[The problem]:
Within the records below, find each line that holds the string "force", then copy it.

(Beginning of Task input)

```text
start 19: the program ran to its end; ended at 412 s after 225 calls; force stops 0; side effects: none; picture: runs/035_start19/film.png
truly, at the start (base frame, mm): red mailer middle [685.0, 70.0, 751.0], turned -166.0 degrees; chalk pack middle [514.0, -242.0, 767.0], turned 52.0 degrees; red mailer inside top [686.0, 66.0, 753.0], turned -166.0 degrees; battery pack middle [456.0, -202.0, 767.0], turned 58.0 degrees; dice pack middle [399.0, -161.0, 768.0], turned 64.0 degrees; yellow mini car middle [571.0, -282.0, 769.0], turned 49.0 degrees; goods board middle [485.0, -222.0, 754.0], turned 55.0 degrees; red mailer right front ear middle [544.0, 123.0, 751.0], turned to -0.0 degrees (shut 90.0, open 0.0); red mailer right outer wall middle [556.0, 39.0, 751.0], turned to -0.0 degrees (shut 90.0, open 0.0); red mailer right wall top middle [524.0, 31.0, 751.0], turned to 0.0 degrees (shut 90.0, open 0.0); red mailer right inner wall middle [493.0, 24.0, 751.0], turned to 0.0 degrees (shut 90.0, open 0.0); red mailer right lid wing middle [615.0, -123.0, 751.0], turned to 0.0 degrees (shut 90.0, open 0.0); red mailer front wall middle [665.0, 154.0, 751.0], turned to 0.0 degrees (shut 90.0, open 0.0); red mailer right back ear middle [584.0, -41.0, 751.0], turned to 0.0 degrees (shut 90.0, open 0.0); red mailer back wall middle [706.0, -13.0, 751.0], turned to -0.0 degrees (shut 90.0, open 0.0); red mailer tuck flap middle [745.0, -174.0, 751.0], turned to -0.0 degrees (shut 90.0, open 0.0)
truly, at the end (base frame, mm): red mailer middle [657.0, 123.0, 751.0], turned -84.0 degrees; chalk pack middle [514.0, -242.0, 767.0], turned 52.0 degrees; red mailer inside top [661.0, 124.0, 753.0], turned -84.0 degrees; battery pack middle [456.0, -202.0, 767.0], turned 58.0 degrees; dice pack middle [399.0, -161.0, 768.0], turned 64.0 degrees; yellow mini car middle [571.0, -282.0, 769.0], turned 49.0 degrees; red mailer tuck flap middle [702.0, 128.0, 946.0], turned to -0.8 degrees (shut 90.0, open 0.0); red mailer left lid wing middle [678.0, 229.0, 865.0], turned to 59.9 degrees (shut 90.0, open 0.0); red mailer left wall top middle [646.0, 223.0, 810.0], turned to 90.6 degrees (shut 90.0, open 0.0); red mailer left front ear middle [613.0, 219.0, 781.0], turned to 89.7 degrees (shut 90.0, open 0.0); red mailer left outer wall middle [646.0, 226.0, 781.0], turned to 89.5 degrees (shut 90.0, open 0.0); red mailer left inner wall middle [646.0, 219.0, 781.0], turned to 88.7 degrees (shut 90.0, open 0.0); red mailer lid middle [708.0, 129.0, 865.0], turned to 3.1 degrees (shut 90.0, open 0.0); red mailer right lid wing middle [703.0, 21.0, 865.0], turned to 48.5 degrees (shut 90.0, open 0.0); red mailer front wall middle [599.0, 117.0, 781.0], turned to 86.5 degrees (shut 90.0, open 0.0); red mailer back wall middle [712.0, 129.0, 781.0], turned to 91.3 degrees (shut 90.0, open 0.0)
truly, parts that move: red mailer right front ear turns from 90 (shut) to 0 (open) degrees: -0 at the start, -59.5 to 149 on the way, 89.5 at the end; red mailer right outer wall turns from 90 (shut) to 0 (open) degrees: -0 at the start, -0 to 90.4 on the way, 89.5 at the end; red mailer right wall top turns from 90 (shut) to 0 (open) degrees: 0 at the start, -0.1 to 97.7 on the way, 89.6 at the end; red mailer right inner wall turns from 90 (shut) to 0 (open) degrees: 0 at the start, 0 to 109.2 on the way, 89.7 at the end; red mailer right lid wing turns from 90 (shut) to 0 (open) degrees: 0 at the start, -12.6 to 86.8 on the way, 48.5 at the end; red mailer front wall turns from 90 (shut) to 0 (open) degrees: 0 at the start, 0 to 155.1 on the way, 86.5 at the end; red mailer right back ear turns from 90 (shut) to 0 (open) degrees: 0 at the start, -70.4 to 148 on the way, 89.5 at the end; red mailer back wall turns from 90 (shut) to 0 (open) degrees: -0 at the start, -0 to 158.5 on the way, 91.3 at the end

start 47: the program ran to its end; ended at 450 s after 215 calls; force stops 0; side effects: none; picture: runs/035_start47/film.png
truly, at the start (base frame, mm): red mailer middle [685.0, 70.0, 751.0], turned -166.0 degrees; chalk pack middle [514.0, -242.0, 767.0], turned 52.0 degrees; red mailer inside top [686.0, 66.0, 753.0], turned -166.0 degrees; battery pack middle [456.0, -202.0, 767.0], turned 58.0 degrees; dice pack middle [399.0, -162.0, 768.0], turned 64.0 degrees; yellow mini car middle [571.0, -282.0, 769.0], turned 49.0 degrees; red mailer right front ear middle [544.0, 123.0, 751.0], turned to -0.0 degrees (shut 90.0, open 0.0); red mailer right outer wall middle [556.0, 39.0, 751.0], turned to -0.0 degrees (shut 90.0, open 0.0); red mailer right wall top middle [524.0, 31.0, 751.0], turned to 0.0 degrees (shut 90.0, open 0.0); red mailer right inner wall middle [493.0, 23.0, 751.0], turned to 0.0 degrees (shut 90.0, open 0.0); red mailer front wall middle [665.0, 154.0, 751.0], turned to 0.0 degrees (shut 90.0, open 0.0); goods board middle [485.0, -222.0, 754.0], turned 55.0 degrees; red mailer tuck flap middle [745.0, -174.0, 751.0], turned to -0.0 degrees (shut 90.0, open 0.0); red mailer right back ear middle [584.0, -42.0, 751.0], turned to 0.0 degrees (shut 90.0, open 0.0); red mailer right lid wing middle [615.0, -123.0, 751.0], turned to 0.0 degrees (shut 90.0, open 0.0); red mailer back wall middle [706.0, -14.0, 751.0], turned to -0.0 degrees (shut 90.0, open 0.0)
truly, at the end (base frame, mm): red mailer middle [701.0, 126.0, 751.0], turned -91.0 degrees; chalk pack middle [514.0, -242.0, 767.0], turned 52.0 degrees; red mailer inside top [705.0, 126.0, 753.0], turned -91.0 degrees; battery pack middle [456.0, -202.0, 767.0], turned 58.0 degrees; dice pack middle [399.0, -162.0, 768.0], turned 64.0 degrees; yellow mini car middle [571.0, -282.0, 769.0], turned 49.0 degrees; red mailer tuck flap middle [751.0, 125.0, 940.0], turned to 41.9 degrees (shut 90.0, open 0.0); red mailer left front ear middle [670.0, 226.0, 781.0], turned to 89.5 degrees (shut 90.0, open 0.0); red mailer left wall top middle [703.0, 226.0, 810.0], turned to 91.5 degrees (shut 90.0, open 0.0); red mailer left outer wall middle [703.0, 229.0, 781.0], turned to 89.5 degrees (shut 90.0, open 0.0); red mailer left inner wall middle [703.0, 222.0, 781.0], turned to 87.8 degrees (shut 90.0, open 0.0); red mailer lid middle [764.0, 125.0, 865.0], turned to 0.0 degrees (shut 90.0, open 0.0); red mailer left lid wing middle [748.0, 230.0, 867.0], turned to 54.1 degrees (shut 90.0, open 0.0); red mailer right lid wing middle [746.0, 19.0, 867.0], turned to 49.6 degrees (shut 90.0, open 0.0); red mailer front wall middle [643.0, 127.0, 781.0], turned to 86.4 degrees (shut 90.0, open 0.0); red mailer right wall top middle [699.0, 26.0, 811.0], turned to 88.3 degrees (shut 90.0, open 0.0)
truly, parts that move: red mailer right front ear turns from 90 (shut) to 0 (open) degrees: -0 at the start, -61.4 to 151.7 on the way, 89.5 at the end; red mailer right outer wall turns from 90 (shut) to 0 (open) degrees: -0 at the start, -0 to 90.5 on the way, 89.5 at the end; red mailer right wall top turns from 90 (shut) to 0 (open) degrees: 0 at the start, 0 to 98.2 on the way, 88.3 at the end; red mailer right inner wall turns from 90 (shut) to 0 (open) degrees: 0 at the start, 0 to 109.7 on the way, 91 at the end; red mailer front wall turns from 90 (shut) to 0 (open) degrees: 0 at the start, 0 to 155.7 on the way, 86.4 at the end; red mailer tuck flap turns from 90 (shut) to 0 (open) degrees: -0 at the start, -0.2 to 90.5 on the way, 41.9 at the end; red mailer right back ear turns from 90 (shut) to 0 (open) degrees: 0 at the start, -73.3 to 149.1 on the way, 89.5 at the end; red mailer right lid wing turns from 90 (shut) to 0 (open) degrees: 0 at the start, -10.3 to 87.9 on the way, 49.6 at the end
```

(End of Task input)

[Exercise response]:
start 19: the program ran to its end; ended at 412 s after 225 calls; force stops 0; side effects: none; picture: runs/035_start19/film.png
start 47: the program ran to its end; ended at 450 s after 215 calls; force stops 0; side effects: none; picture: runs/035_start47/film.png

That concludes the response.